各家庭の在り方に他人が口出しするのは、ネットに上がっているのはみんな誰もがコメントしていいコンテンツという意識があることによります。分かりやすい例だと、例えば、私がブログで、一般向けではないことをヘッダー画像に書き、記事の中でもn=1であって他人のことは否定していないようにして育児のことを書いても、私の育児になんやかんや言う人は結構います。実際のところは、私の育児スタイルはどうでもよくて、他人のネットコンテンツをフックにして自分語りをしている感じですかね。

世の中のこれまでの、(Aさんが興味を持てなかった)炎上は、大抵今回と同じような理屈で起きてきています。 ただ、今回は、Aさんはご自身が実際に携わっている身近なテーマで炎上があったことで、炎上が我が事として引きつけられて、気持ちがざわしているんじゃないでしょうか。ゆたぼんさんが否定されているのが、Aさんの仕事が否定されているように感じてる?

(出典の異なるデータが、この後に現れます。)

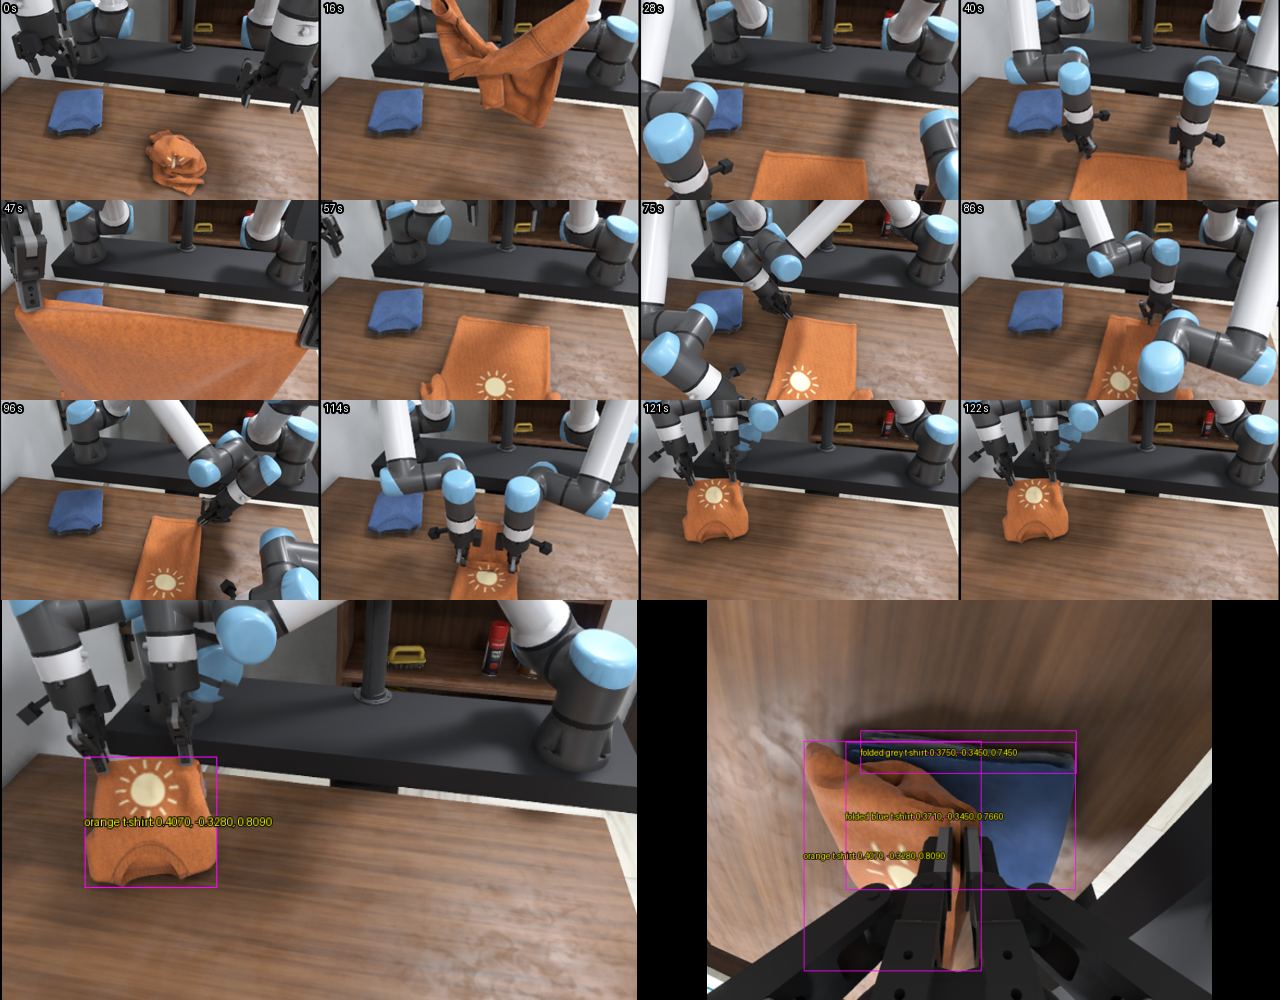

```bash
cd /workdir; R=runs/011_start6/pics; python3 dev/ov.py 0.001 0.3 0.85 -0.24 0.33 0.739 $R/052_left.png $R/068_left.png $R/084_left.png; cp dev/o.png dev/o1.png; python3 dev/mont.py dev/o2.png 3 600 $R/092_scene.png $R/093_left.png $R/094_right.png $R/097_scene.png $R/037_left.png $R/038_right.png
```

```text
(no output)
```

モヤモヤの解消自体は今回みたいに言語化することが解決策になりますが、必要以上にネットが気になりすぎるようだったら、一週間ぐらいネット断ちをしてしまってもいいと思います。

先日も紹介したように弁護士のテラバヤシさんがTwitterを止められたり、週刊ポストの駄記事をきっかけに怒りの怨嗟が広がったりしたように、ネットの世界はネガティブな感情を極端に増幅させるようなところがあります。ネットでの反応は適宜割り引きつつ、自分に負荷がかかるならネットに接しないのも手だと私は思います。

以上です。

私個人としては、上に書いたとおりで、不登校支援は大変重要な意義があると思っています。Aさんにはよろしければ不登校支援の現場について教えてもらえると嬉しいです!